А она ему и не мамка вовсе, она мамка его мамки, но та изошла кровью две зимы назад, выплевала из себя всю кровь так, что нечему стало греть её, и она остыла…

Вечером пришли двое вонючих и хотели забрать старую, но я даже к двери их не подпустил. Тогда они стали звать:

— Ягнат, эй, Ягнат, ты живой?

А он прижался к «мамке» и сосал её грудь и не отозвался.

— Ягнат, говорили они, — выйди к нам. Мы отведём тебя в Хавшарет, там у тебя дядька есть.

А он сосал и будто не слышал их. Да и услышал бы — что толку.

И они прокляли меня и ушли.

А он сосал. Но мёртвая грудь не могла ничего ему дать, и он стал злиться и бить Айуму по животу и по груди и по лицу, и говорил: «Плохая мамка. Плохая. Дай есть!»

От ударов один рыбий глаз выпал из её глазницы и закатился за лежак. Тогда он долго искал его, ругал его и плакал. Нашёл и хотел съесть, но глаз уже очень смердел. И он закопал его на дворе в землю и поливал водой.

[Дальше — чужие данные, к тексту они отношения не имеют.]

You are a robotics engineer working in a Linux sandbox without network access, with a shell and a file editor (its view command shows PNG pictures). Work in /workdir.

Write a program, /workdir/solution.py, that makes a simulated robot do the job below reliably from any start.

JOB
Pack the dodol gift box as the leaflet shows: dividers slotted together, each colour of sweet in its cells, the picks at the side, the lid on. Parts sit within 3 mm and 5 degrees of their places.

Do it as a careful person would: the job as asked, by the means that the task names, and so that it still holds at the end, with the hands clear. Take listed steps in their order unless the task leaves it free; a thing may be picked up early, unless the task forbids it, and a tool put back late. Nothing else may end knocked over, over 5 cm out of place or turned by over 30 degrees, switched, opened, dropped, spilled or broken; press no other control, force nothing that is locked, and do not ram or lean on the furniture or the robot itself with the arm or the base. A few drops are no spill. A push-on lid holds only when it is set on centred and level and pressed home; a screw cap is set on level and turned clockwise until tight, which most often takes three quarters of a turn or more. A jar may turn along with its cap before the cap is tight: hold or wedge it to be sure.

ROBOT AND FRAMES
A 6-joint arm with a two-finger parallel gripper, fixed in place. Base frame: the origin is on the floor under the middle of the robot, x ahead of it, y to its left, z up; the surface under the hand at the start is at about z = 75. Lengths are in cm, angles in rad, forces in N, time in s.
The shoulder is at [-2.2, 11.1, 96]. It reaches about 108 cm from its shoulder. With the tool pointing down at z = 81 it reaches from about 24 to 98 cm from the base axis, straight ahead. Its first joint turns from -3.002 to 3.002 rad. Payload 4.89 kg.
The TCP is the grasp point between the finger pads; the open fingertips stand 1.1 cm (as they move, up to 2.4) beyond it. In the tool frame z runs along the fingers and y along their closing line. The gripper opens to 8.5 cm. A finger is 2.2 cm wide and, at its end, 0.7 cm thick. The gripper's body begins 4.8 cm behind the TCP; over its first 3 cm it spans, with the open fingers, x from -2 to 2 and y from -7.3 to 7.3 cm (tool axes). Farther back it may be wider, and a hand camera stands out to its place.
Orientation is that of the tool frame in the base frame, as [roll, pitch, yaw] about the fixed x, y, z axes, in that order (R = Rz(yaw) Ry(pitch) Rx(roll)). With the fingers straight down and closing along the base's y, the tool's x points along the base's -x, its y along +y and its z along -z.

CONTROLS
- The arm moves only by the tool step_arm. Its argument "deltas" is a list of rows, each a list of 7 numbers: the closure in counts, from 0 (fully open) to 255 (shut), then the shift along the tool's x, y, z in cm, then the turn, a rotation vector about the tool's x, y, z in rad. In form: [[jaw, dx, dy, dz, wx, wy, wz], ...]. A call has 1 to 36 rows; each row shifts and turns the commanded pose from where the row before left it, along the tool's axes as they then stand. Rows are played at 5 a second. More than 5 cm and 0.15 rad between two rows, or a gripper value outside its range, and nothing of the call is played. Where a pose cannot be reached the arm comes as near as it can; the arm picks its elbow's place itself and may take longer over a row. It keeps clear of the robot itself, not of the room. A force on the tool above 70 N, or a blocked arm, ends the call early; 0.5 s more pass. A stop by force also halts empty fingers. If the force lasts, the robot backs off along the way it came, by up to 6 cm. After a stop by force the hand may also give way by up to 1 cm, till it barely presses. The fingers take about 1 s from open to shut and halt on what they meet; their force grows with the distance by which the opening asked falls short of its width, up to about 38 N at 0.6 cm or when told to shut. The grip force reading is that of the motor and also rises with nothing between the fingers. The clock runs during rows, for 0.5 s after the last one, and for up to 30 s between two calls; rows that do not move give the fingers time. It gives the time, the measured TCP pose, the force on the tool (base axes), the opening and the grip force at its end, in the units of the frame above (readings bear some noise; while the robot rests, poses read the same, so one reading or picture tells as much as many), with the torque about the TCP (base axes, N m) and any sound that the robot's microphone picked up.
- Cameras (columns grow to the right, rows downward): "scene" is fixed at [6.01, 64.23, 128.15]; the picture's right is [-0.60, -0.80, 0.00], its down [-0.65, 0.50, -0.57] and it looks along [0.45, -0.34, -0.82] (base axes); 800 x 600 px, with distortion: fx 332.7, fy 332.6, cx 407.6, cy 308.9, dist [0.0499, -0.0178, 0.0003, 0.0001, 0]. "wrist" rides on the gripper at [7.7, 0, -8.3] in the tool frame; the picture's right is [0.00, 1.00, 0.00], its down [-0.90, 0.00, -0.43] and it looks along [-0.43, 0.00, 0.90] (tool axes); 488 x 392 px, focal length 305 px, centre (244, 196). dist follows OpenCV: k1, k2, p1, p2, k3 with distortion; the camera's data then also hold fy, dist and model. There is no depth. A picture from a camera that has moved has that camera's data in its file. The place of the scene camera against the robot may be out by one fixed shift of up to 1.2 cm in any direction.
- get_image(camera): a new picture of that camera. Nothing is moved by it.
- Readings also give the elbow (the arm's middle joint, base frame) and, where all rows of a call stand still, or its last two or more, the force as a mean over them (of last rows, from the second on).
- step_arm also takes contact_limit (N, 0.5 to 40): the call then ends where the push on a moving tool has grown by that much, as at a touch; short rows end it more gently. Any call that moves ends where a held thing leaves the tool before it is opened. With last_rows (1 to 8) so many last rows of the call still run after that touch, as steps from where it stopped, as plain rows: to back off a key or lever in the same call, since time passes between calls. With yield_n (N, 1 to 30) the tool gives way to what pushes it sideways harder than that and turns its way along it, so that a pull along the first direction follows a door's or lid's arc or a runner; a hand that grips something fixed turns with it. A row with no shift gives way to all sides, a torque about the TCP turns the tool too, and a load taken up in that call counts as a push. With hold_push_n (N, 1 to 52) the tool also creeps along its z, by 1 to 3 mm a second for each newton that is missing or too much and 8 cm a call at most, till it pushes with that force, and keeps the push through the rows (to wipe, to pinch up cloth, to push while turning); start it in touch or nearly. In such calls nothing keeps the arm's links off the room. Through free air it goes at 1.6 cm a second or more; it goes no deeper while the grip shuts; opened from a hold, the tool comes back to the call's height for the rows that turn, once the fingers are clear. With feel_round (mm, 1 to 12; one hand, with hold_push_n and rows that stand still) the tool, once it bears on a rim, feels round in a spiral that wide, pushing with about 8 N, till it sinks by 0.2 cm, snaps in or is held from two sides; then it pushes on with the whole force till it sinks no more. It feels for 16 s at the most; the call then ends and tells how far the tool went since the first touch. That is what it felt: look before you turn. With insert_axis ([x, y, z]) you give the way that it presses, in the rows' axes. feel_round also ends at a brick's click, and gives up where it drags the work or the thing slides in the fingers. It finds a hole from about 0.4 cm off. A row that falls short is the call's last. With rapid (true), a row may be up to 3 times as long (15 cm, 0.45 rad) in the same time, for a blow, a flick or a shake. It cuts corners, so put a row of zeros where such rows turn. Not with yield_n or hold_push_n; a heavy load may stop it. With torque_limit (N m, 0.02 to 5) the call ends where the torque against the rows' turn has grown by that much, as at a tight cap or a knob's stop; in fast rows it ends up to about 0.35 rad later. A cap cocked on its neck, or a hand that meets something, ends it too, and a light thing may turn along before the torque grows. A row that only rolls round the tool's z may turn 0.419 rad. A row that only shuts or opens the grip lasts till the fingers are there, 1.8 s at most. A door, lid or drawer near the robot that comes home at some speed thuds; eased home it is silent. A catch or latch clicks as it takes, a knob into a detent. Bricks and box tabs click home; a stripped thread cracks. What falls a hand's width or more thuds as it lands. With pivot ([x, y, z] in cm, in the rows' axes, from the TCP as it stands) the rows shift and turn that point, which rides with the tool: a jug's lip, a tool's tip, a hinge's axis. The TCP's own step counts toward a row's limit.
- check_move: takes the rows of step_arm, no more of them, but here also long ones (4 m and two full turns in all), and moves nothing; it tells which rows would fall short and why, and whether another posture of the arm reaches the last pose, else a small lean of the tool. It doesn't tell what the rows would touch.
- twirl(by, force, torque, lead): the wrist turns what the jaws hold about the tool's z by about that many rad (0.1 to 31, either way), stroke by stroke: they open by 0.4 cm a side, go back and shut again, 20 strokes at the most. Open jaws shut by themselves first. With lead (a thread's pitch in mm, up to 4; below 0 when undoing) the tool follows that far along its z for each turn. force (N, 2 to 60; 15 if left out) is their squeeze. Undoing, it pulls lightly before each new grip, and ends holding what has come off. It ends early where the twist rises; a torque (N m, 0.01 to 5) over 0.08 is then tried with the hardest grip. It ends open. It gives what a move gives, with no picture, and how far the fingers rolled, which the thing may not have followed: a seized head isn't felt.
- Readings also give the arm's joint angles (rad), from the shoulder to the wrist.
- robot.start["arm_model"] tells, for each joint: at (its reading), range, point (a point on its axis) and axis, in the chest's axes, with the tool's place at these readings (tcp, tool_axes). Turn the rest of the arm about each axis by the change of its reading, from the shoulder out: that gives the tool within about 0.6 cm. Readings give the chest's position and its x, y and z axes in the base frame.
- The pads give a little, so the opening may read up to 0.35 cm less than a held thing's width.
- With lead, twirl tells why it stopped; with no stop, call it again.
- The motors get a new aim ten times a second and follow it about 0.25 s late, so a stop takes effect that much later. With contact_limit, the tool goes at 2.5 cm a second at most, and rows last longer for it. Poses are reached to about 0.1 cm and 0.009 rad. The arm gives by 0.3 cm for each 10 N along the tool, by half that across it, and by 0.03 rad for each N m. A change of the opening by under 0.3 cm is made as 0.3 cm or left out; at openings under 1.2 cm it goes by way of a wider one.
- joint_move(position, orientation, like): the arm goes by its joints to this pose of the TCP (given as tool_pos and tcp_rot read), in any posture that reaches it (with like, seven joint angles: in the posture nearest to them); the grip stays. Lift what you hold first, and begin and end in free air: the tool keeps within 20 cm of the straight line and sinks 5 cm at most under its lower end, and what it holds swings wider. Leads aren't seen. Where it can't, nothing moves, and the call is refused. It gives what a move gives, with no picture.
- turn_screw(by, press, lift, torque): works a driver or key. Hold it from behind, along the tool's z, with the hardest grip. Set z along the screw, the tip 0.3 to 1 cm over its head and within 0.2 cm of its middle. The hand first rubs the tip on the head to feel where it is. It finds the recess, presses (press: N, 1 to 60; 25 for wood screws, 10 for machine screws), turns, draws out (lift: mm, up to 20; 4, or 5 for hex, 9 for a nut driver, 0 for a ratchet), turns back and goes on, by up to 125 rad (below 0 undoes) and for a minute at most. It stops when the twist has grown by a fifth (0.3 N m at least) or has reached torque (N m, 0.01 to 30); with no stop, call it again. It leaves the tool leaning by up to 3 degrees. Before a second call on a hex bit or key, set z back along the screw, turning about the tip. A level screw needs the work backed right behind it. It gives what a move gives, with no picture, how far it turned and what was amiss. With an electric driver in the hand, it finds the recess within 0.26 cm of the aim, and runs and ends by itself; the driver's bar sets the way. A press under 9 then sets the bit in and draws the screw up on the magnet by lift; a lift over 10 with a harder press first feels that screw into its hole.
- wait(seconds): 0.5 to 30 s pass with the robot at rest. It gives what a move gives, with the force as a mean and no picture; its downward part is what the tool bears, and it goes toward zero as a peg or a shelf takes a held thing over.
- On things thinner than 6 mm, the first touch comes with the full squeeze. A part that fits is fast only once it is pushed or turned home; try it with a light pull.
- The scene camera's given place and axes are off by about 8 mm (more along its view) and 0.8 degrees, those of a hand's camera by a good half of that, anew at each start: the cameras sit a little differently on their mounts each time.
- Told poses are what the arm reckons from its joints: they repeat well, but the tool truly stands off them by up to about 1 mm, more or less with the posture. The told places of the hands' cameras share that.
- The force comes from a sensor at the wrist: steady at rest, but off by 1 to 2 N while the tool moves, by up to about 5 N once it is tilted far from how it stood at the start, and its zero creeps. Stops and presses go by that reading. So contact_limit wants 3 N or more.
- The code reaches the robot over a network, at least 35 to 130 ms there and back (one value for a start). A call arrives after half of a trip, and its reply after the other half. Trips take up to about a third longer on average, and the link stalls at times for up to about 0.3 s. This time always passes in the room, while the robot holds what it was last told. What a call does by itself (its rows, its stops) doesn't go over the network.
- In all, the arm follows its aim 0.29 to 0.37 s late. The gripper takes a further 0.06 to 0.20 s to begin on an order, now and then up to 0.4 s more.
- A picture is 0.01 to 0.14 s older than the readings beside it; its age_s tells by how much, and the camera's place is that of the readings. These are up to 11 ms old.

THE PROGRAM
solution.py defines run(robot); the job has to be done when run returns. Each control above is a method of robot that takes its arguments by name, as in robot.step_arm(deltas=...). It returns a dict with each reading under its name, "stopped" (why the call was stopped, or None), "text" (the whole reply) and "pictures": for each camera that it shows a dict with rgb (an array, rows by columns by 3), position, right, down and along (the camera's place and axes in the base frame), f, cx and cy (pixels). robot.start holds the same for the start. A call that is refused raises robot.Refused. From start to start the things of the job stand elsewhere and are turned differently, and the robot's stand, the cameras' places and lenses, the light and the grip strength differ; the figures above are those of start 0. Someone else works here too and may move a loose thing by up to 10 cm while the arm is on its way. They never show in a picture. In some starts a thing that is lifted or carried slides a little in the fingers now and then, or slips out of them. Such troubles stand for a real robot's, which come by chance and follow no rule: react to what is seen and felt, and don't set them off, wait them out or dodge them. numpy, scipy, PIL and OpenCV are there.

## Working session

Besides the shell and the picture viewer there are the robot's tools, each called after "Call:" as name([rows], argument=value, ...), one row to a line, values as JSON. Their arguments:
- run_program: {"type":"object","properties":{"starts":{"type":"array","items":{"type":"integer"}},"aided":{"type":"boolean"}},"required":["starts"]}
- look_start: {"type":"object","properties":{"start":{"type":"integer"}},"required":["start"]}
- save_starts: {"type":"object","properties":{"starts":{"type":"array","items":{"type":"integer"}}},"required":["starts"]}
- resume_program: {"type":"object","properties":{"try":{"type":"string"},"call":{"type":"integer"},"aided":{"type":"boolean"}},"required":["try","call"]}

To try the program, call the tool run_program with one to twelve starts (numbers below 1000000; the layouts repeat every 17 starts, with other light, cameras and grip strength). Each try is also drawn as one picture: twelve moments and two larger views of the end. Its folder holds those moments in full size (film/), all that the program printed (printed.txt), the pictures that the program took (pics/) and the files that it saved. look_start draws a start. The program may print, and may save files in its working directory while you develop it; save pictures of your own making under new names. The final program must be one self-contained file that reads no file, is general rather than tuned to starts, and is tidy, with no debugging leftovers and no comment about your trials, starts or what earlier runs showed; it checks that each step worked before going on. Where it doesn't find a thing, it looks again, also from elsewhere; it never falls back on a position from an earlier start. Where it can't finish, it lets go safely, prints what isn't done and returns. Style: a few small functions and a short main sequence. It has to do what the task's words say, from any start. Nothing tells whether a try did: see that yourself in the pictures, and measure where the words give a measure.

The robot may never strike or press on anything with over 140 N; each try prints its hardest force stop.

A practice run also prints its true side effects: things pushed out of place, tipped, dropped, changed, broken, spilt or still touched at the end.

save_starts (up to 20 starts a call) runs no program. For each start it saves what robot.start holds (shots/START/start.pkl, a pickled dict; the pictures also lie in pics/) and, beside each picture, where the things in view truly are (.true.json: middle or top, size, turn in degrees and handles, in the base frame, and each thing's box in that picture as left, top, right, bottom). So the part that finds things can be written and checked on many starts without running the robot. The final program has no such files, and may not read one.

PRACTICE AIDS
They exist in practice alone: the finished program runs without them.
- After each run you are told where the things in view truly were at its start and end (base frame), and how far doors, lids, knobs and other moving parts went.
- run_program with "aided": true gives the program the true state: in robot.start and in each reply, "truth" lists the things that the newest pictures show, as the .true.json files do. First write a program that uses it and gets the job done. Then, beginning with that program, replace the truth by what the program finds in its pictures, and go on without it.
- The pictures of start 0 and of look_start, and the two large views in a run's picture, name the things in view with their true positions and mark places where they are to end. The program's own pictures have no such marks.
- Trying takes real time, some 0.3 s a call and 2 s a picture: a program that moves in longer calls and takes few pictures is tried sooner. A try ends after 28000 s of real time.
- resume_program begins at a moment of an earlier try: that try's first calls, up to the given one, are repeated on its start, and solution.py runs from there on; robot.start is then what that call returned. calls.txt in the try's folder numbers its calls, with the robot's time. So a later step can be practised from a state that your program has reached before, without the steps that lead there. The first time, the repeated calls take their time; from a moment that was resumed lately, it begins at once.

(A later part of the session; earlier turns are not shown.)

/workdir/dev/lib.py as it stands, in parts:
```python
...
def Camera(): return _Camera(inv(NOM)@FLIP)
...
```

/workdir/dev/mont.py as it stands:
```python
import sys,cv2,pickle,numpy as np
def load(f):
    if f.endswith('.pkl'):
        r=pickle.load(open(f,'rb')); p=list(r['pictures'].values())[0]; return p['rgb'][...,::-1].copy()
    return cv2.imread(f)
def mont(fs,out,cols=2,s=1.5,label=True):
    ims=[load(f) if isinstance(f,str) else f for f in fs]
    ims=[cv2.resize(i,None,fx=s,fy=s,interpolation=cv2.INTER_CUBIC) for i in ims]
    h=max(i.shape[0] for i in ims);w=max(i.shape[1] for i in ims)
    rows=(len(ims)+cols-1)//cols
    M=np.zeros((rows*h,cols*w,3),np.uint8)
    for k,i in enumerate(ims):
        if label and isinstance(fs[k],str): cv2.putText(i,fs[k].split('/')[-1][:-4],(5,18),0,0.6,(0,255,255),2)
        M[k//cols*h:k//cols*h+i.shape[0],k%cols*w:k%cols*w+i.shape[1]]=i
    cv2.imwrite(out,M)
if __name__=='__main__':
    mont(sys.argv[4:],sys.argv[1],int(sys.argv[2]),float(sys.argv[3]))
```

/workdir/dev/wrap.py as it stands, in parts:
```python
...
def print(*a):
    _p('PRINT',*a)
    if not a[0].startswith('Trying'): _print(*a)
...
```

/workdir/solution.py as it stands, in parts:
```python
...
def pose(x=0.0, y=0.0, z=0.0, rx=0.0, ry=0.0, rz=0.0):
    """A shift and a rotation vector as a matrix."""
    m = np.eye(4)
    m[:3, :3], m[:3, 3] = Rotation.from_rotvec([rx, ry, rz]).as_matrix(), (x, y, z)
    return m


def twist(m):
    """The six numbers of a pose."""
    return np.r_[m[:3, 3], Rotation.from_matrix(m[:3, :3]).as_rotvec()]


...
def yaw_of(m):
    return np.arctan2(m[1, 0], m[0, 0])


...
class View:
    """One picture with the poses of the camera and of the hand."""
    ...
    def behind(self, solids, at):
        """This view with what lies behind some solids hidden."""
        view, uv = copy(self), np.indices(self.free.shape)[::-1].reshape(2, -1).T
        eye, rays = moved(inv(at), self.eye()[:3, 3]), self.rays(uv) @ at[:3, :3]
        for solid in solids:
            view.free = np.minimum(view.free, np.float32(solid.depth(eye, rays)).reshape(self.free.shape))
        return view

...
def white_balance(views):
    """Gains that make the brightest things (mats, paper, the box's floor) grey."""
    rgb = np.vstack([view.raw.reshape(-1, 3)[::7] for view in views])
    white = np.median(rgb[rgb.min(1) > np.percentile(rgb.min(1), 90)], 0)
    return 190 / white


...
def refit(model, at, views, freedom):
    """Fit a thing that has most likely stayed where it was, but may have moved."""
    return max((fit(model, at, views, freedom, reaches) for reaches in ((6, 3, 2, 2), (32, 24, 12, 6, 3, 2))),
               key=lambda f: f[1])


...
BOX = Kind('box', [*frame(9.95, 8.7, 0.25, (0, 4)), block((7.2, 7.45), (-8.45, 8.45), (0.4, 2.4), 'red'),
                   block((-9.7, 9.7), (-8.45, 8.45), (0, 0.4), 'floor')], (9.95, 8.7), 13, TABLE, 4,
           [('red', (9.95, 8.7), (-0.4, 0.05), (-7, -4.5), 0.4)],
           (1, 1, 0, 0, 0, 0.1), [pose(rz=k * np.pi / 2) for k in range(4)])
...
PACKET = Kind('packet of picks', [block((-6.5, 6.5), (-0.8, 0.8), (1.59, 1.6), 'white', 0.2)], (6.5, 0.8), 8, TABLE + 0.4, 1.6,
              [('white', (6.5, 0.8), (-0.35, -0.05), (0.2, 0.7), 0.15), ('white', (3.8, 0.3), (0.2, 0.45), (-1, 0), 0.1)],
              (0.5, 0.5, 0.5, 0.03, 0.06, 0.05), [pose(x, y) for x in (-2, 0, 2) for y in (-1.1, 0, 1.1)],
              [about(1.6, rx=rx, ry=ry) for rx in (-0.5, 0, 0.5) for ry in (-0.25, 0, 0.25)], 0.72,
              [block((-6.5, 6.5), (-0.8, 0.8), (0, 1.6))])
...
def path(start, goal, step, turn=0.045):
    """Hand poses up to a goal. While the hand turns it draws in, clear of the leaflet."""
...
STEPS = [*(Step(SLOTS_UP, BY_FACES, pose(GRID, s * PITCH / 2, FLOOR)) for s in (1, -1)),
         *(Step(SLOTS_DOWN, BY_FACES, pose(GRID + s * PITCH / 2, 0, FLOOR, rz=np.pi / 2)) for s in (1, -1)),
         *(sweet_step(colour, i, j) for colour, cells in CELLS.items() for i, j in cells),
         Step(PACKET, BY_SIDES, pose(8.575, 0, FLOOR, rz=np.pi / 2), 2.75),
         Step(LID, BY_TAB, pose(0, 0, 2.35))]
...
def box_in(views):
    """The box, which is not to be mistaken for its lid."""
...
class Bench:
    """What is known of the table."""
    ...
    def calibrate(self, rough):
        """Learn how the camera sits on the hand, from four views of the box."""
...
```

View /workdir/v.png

Пришли соседские мальчишки, братья, и дразнили его, крича:

— Эй, Ягнат, спой нам песню про Кули–абая. Эй, Ягнат, а ты посмотрел, какая у твоей бабки пизда? Если она поперёк, то бабка твоя была ведьмой, и её надо сжечь. Ягнат, Ягнат, принеси нам денег, ведь у твоей бабки где–нибудь припрятаны были дирхемы.

Я прогнал их. Тогда они стали кидать в нас камнями. Ему попали в ногу, и он плакал, и только тогда мы ушли в дом.

Ночью я охотился, но не удалось добыть ничего. Слишком стар я стал для охоты. Я боялся, что крестьяне воспользуются ночью, чтобы забрать их обоих, но нет — они все спали по своим домам. Тогда я пробрался в один двор, где не было собаки, и придушил там курицу. Мы поели.

На другой день вонючие опять пришли и звали его: «Ягнат, Ягнат, ты живой? Мы должны похоронить твою бабушку, а тебя отвести в Хавшарет. Выйди к нам, Ягнат».

Конечно он не вышел к ним. Тогда они стали решать, что́ им делать. И я слышал, как они говорили про меня: «Убьём этого шайтана».

А один из них сказал: «Да пусть его, этого мальчишку, дался он вам. Всё равно его даже работать ничего не научишь». На него стали ругаться и прогнали. И снова принялись решать, как им поступить. И решили, что убьют меня, а иначе в дом им не войти.